5. Di Fiscone e di Sardanapalo, poi, meglio non parlarne. Se non fosse stato per la fama della loro lussuria, nessuno li conoscerebbe in quanto re. Occorre anzi tacerne, che da essi pure non vengano alimentati pettegolezzi sul conto di certi vostri imperatori, altrettanto dissoluti. Non sia mai che così venga consentito alla licenza dei cinici di diffamare un Cesare 26, come più contaminato di Fiscone e più debosciato di Sardanapalo. Per riferirne con esattezza, come un "Sotto-Nerone".
6. Anche quando la virilità resta integra, non per questo la vanità rappresenta una spinta minore, verso il mutamento del vestiario. Calore è ogni passione: dalla quale scintilla tuttavia, se ci si soffia sopra, accade che divampi l'incendio della vanagloria. Eccoti dunque infiammato a causa di tale esca un grande re, inferiore soltanto alla propria gloria. Colui che aveva vinto il popolo della Media fu catturato dalla veste in uso presso i medi. Avendo accantonato l'usbergo da trionfatore, [Alessandro] morì infilato nei calzoni dei suoi prigionieri. Attraverso lo schermo di un sottile velo, lasciò intravedere sul petto le marcate impronte delle squame della corazza, e lo stesso ancora ansante per le imprese marziali. Nel soffice sventolìo di una stoffa di seta: così egli si estinse. Nemmeno il Macedone fu ripieno di forza d'animo a sufficienza, da non doversi compiacere di una veste esageratamente rigonfia 27. Fatto sta che perfino dei filosofi, io ritengo, sono animati da passioncelle del genere.

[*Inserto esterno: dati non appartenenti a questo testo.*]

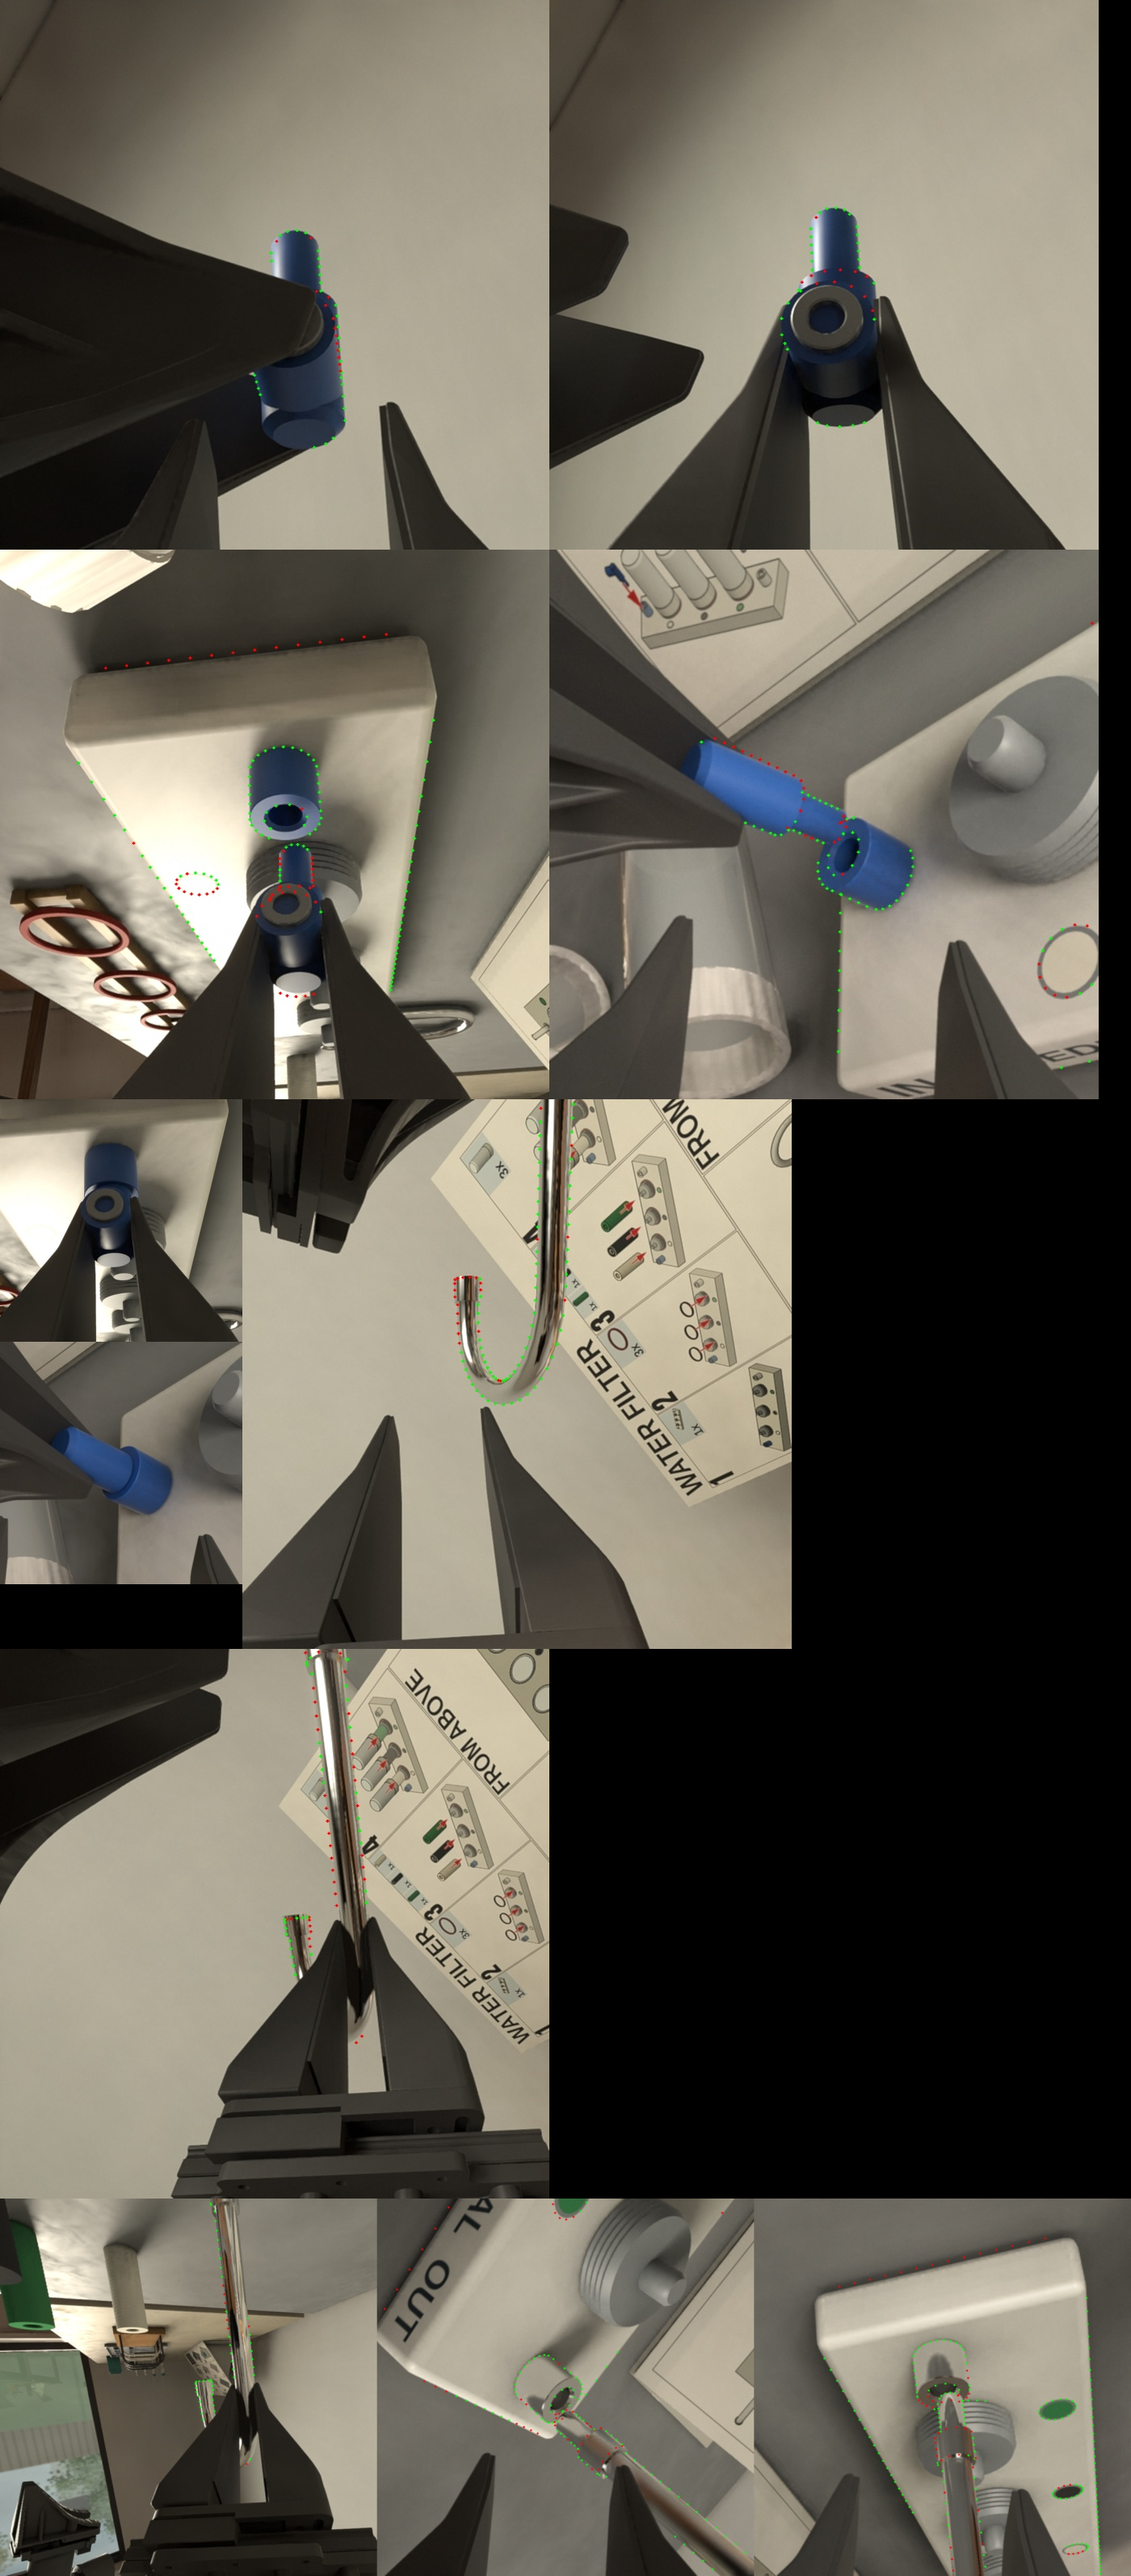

7. Infatti, mi risuona che si sia filosofato anche in una veste di porpora. Se un filosofo può essere vestito di porpora, perché allora non calzato di sandali di lusso? Per chi si attenga all'eleganza greca, alla stoffa oriunda di Tiro nessuna calzatura va accostata, che non sia dorata. Ciononostante, ce ne fu un altro che preferì incedere con veste di seta e con calzari di bronzo 28. Degnamente davvero egli camminò con quei cembali, sì da far tintinnare qualcosa sotto la sua tenuta da baccante. E Diogene, se già a quei tempi avesse abbaiato dalla propria botte, si sarebbe astenuto dal fare le sue irruzioni con piedi fangosi: ciò che ben sanno i tappeti di Platone. Senza dubbio, avrebbe invece trascinato Empedocle tutto intero nei [fognari] recessi delle dee Cloacine 29. In tal modo, colui che delirando si era proclamato divino avrebbe potuto prima rivolgere il saluto alle sorelle sue; subito dopo, agli esseri umani.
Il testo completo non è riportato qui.